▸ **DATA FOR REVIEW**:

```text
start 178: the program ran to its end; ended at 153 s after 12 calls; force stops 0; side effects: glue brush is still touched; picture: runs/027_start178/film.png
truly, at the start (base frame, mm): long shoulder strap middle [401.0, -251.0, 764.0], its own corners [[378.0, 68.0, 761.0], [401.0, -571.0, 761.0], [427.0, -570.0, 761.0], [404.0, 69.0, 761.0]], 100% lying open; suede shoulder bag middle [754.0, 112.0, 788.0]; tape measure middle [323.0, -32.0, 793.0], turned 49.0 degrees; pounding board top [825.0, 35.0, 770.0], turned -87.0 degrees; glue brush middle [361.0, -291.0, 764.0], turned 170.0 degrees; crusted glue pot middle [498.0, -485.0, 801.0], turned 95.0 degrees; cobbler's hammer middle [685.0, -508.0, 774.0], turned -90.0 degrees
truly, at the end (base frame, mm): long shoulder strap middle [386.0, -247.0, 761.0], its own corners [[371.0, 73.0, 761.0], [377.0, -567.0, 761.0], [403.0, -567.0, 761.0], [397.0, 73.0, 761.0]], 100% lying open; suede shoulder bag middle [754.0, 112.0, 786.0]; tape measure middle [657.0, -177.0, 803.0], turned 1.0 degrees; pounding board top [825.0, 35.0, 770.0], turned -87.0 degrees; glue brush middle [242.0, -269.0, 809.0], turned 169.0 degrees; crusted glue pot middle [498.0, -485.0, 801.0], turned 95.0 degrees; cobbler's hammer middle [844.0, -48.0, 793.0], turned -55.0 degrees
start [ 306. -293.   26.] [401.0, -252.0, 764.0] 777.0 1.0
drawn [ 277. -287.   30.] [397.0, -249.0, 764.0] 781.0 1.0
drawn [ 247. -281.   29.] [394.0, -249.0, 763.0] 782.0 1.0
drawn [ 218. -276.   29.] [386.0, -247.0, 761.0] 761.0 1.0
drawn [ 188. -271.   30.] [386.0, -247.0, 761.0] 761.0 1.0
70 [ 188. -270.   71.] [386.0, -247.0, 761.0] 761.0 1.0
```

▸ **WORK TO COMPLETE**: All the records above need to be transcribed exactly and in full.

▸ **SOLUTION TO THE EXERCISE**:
```text
start 178: the program ran to its end; ended at 153 s after 12 calls; force stops 0; side effects: glue brush is still touched; picture: runs/027_start178/film.png
truly, at the start (base frame, mm): long shoulder strap middle [401.0, -251.0, 764.0], its own corners [[378.0, 68.0, 761.0], [401.0, -571.0, 761.0], [427.0, -570.0, 761.0], [404.0, 69.0, 761.0]], 100% lying open; suede shoulder bag middle [754.0, 112.0, 788.0]; tape measure middle [323.0, -32.0, 793.0], turned 49.0 degrees; pounding board top [825.0, 35.0, 770.0], turned -87.0 degrees; glue brush middle [361.0, -291.0, 764.0], turned 170.0 degrees; crusted glue pot middle [498.0, -485.0, 801.0], turned 95.0 degrees; cobbler's hammer middle [685.0, -508.0, 774.0], turned -90.0 degrees
truly, at the end (base frame, mm): long shoulder strap middle [386.0, -247.0, 761.0], its own corners [[371.0, 73.0, 761.0], [377.0, -567.0, 761.0], [403.0, -567.0, 761.0], [397.0, 73.0, 761.0]], 100% lying open; suede shoulder bag middle [754.0, 112.0, 786.0]; tape measure middle [657.0, -177.0, 803.0], turned 1.0 degrees; pounding board top [825.0, 35.0, 770.0], turned -87.0 degrees; glue brush middle [242.0, -269.0, 809.0], turned 169.0 degrees; crusted glue pot middle [498.0, -485.0, 801.0], turned 95.0 degrees; cobbler's hammer middle [844.0, -48.0, 793.0], turned -55.0 degrees
start [ 306. -293.   26.] [401.0, -252.0, 764.0] 777.0 1.0
drawn [ 277. -287.   30.] [397.0, -249.0, 764.0] 781.0 1.0
drawn [ 247. -281.   29.] [394.0, -249.0, 763.0] 782.0 1.0
drawn [ 218. -276.   29.] [386.0, -247.0, 761.0] 761.0 1.0
drawn [ 188. -271.   30.] [386.0, -247.0, 761.0] 761.0 1.0
70 [ 188. -270.   71.] [386.0, -247.0, 761.0] 761.0 1.0
```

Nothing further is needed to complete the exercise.